Security automation tools
Modern security systems must integrate automation tools and platforms to provide comprehensive protection. While some tools focus on a specific area, there is overlap among categories. They include:
Extended detection and response
Extended detection and response (XDR) platforms collect different telemetry from endpoints and network devices, delivering automated threat detection and endpoint protection capabilities. XDR automates threat correlations across different devices and provides automated policy enforcement.
Security information and event management
Security information and event management (SIEM) systems help organizations to ingest logs and automate log analysis across a distributed computing infrastructure. The automated analysis often includes machine learning (ML) technology to autonomously identify and prioritize risks. SIEMs are also often used to help audit compliance reporting because they continuously monitor logs.
Security orchestration, automation and response
Security orchestration, automation and response (SOAR) platforms extend the capabilities of SIEM, enabling multiple systems to coordinate an automatic response to threats. SOAR also automates alert triage across different systems, including firewalls, to determine what is and isn't a threat. The system then executes an incident response playbook, which can also span multiple systems, to remediate the issue and improve overall security posture.
Learn what differentiates SOAR from SIEM.
Vulnerability management
Increasingly included in security automation workflows, vulnerability management tools provide continuous scanning across infrastructure and endpoints to identify services and software that require a patch. The system automatically applies a risk score to unpatched assets and coordinates patch deployment.
Cloud-native application protection platform
Cloud-native application protection platform technology integrates cloud security posture management and cloud workload protection platform capabilities into a single system, providing automated configuration and vulnerability monitoring across cloud environments.

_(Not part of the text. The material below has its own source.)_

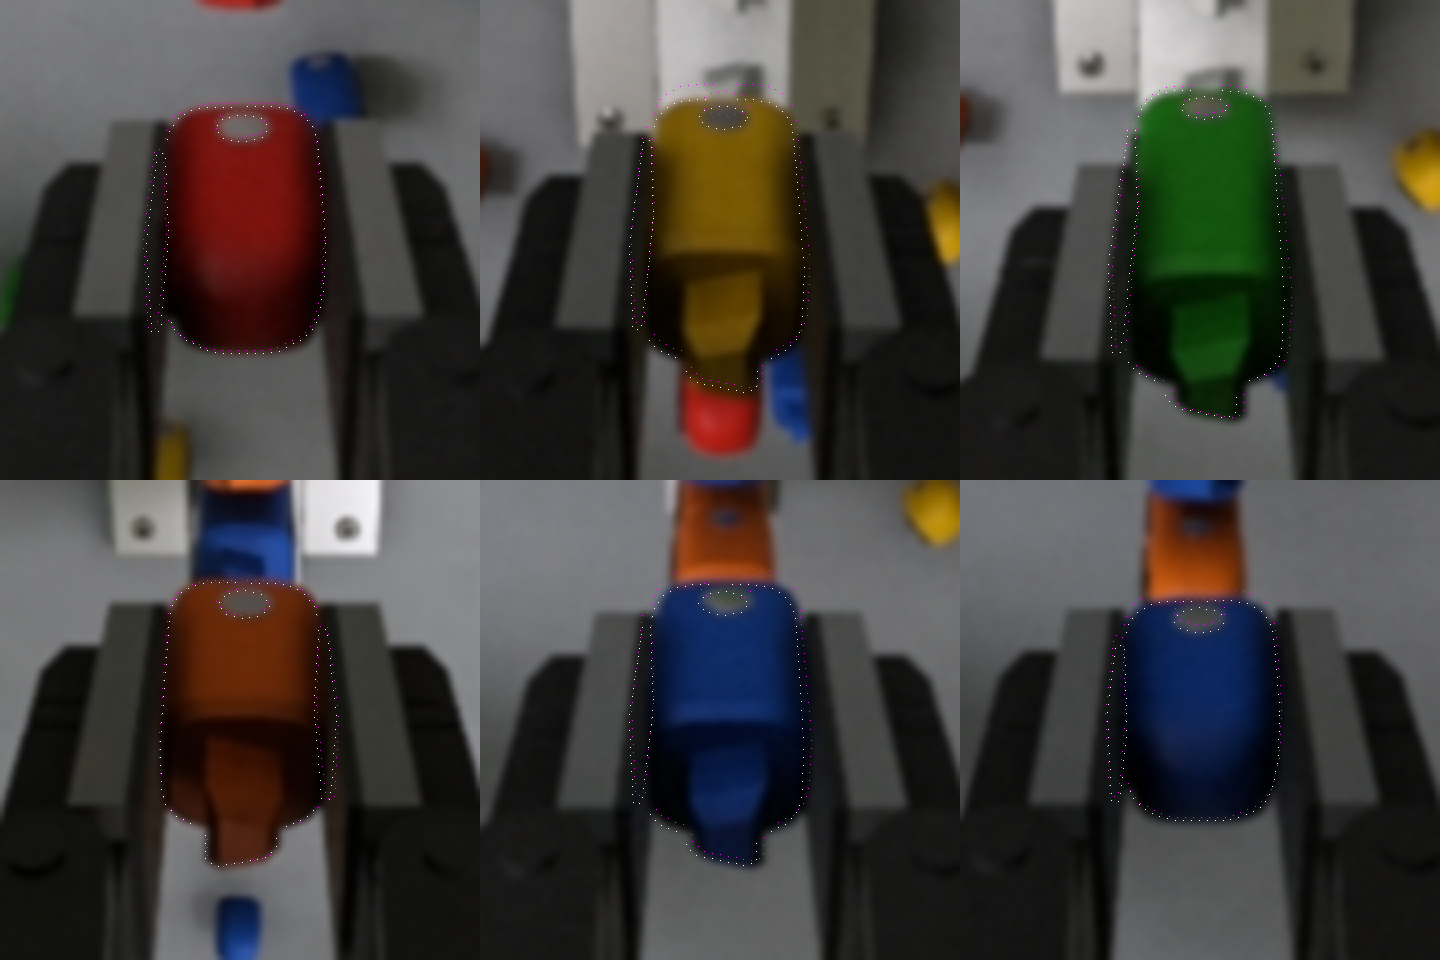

Security automation vs. security orchestration
Security automation and security orchestration are closely related concepts. In many respects, security orchestration is a superset of security automation capabilities, delivering automation across several tools instead of only one.
The chart below outlines key differences between security automation and security orchestration:
Aspect | Security automation | Security orchestration |
Scope | Executes single, repetitive tasks | Coordinates multistep workflows across tools (e.g., isolates endpoints + revokes access + generates alerts) |
Primary function | Reduces manual effort for individual actions | Manages interconnected processes across environments |
Task complexity | Low complexity; follows predefined rules | High complexity; adapts to dynamic conditions (e.g., escalating threats) |
Integration needs | Works within a single system (e.g., firewall) | Connects multiple platforms -- SIEM, XDR; identity and access management -- via APIs |
Common use cases | • Patch deployment • Log analysis • Malware quarantine |
• Incident response playbooks • Compliance audits • Threat intelligence sharing |
What is the future of security automation?
Security automation largely began with rules-based responses: When a certain threshold or event occurred, automation triggered another action.
Artificial intelligence (AI) and ML are changing all aspects of IT and already impacting security automation, moving the process beyond a rules-based approach to improve the speed and accuracy of risk analysis.
With AI/ML-powered predictive analytics, security automation promises not only identification and response to risks, but anticipation and prediction of potential threats.